BP2M - Soesilo Toer tidak “numpang beken”  nama besar Pramoedya Ananta Toer dalam menulis buku-bukunya, termasuk ketika ia menulis buku Pram dalam Kelambu. “Buku ini adalah seri kedua dari lima buku tentang Pramoedya yang rencananya akan saya tulis,” kata Soesilo Toer dalam diskusi dan bedah buku Pram dalam Kelambu di Rumah Buku Simpul Semarang (RBSS), Minggu (22/2).

Adik kandung Pram tersebut mengatakan dibandingkan seri pertamanya, Pram dari Dalam (2013), buku keduanya ini menekankan penceritaan tentang Pram dari perspektif keluarga. “Kelambu identik dengan keluarga. Saya tuturkan semua tentang Pram, baik bagus maupun jelek.”

Doktor lulusan Institut Plekhanov Uni Soviet (sekarang Rusia) tersebut kepada para peserta diskusi mengungkapkan, Pram memang seorang sastrawan besar Indonesia.

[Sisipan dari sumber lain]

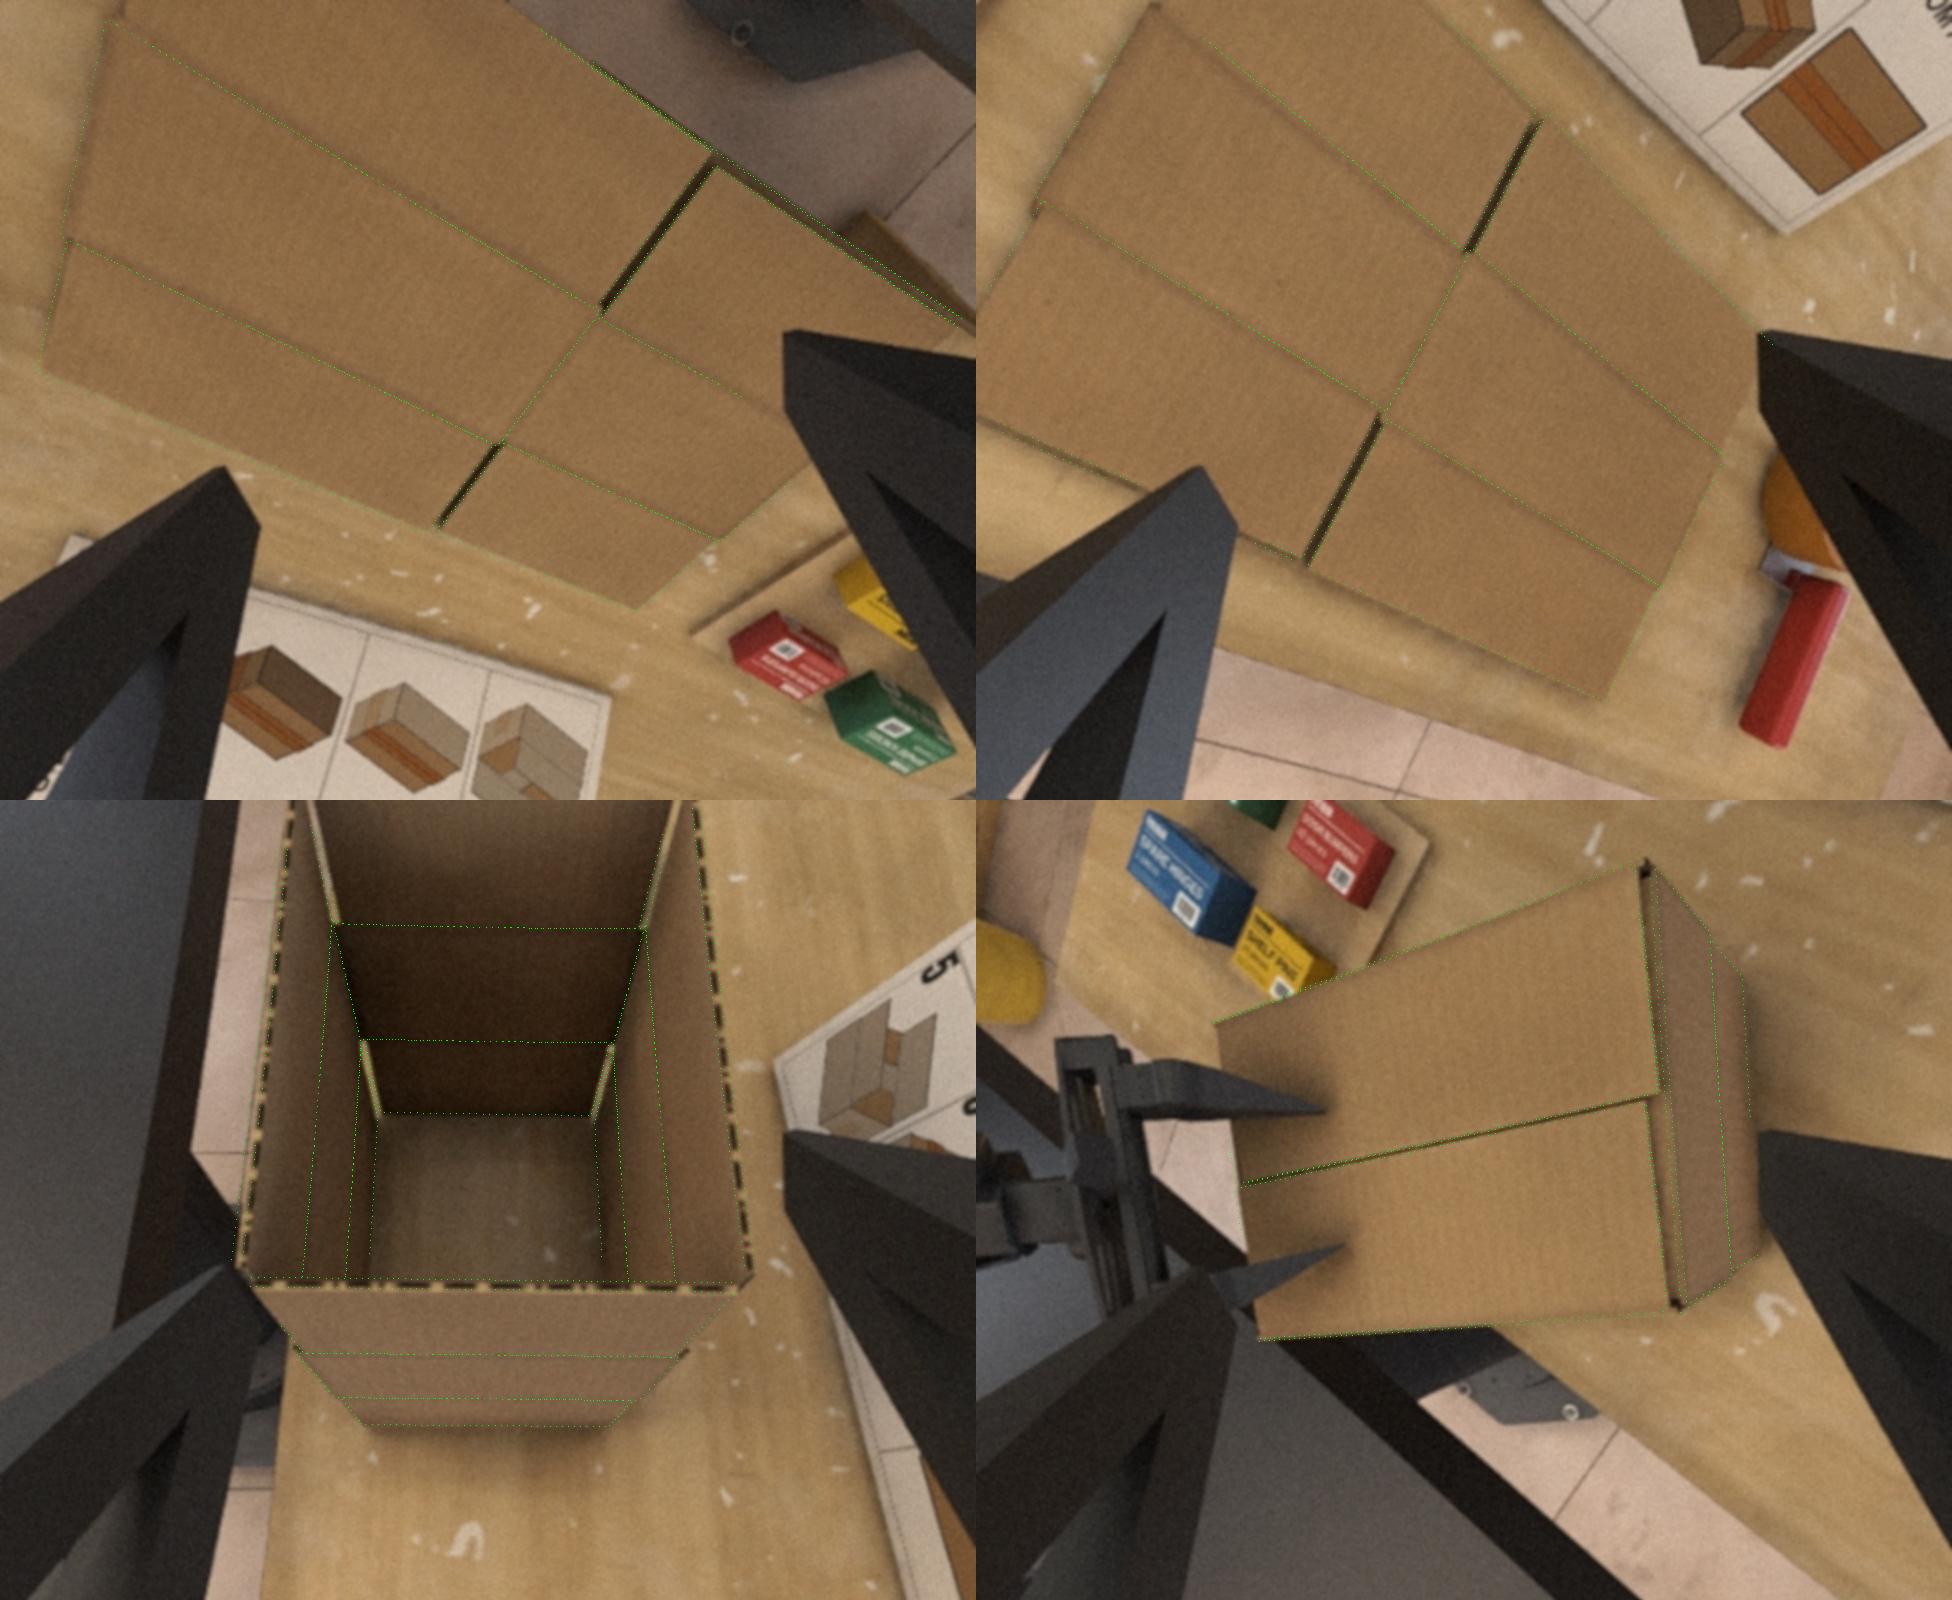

Karyanya dinikmati jutaan orang bahkan meraih nominasi penghargaan Nobel tujuh kali berturut-turut, tetapi untuk urusan keluarga Pram benar-benar sengsara.

“Dua kali Pram menikah. Seleranya mengenai wanita benar-benar jelek. Selera babu,” celetuknya ketika mengenang kakaknya yang meninggal sembilan tahun lalu. “Pram bahkan pernah diusir dari rumah oleh istrinya karena banyak hutang,” tegasnya sembari tersenyum.

Bukan menjadi permasalahan bagi diri Pram mengenai keluarganya, dia mampu menghasilkan karya besar dari hasil renungan permasalahannya. “ Pram di manapun selalu merenung, sampai di kamar mandi pun begitu. Kebiasaan merenungnya dapat menghasilkan karya,” ceritanya.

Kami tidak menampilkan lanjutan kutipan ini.